On Tue, 29 Mar 2011 06:50:05 -0700, Arny Krueger wrote
(in article ):

"Andrew Barss" wrote in message

Arny Krueger wrote:

The well-known problem with laser pickups is that they
do not deform the groove in a way that is complementary
with the way the groove was deformed when the LP was
cut. There is also no "plowing action" that pushes fine
particulates out of the way. Therefore ,nonlinear
distortion can be higher and groove noise can be
oppressive.



Interesting point. A couple of years ago I heard an NPR
interview with a couple ofphysicists who were using wither lasers or
scanning electron microscopes to pick up the sound in wax
cylinders deemed too fragile to play conventionally.
I was excited to hear this, then not impressed -- the new
tech played slightly better, but it was still pretty
awful.


I am aware of this. I applaud means for recovering sound that minimize the
impact on rare source material.

I suspect that the recovered recordings were technically deficient due to
the many serious problems with the recording and production environment of
the day.

I wonder if the same deforming and
cleaning effect occurs with whatever was used to play wax
cylinders as designed (and if they would sound better if
played that way than with the new-tech
system).


I suspect that it may be possible to model the deformation process from the
recovered wave and apply appropriate corrections in the digital domain.

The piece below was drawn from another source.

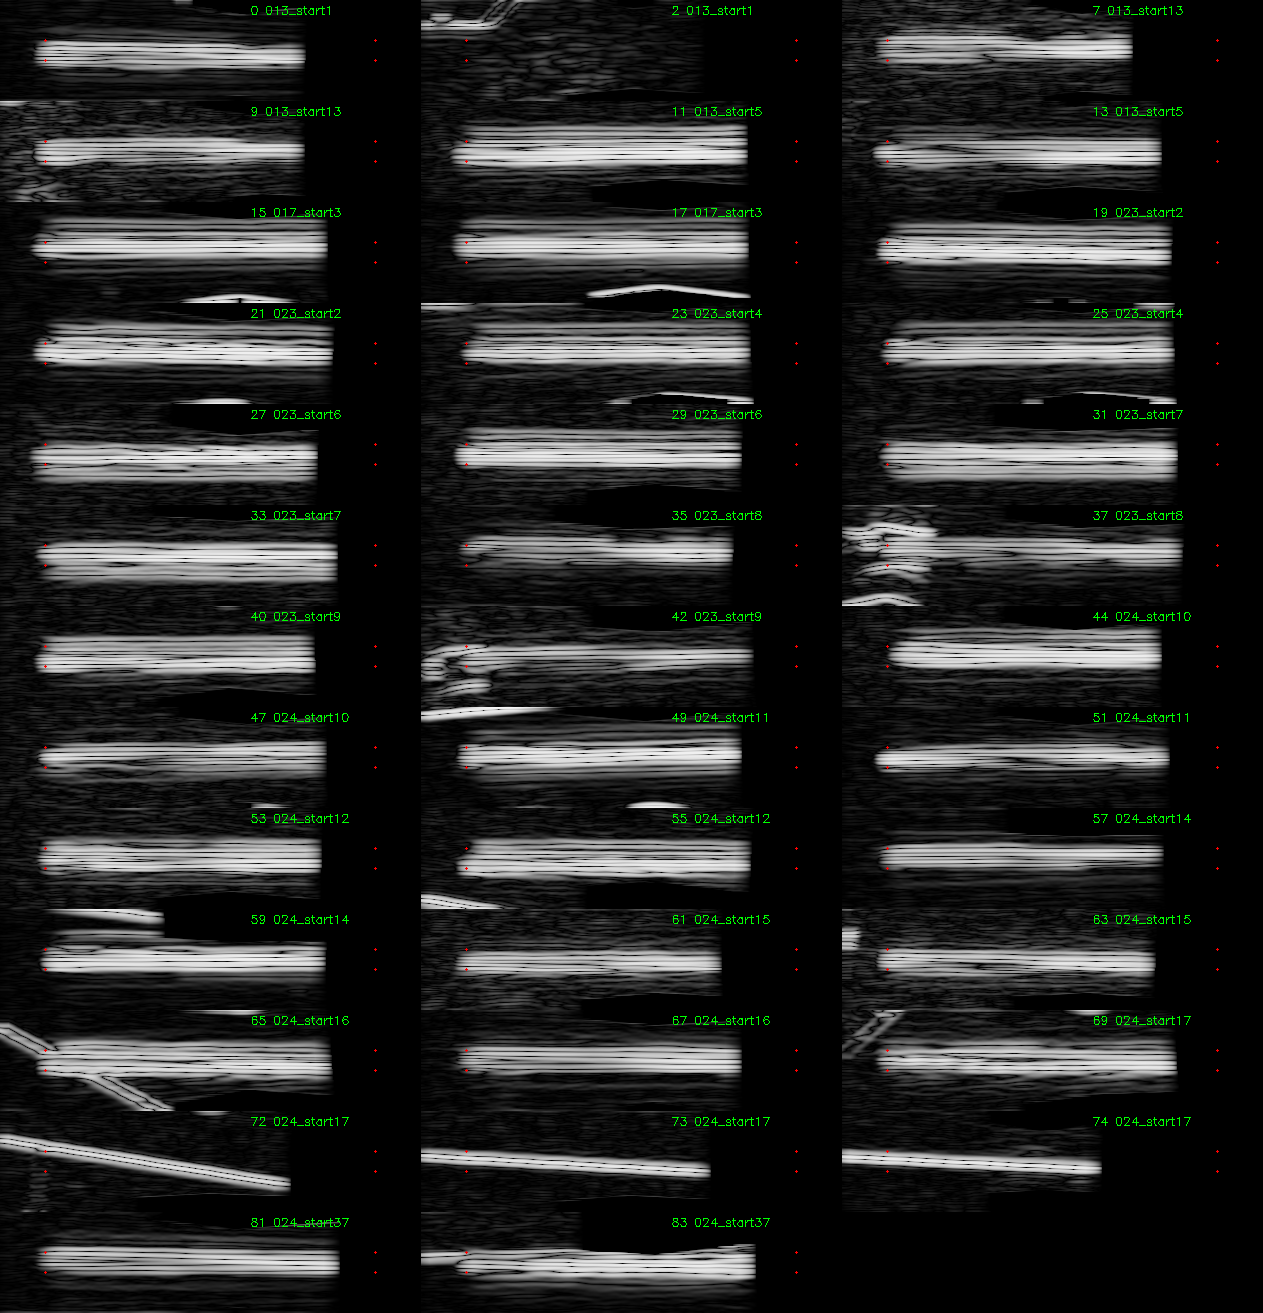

Yeah, that could work, as long as somebody could figure a way to model it
accurately. The same with the sound. The acoustic recording process was
fraught with compromise. The diaphragms that moved the cutting needle were
grossly inefficient, it took a lot of acoustical power to cut a groove. The
system had worse than contemporary telephone quality (believe me that was
bad) and the recording medium was inherently extremely noisy. Algorithms have
been developed for the Library of Congress to correct some of these problems,
but not all of them. I've heard some Caruso transcriptions that actually
sound halfway decent. It turns out that much wider frequency range than one
can actually hear when playing back these recordings is actually THERE, but
it's so attenuated that you can't hear it. These can be boosted back to
audibility while digitally reducing out-of-band noise. They'll never be
Hi-Fi, I suspect, but as the technology improves, I'm sure that many of these
old recordings will yield more and more of the sound that's actually there.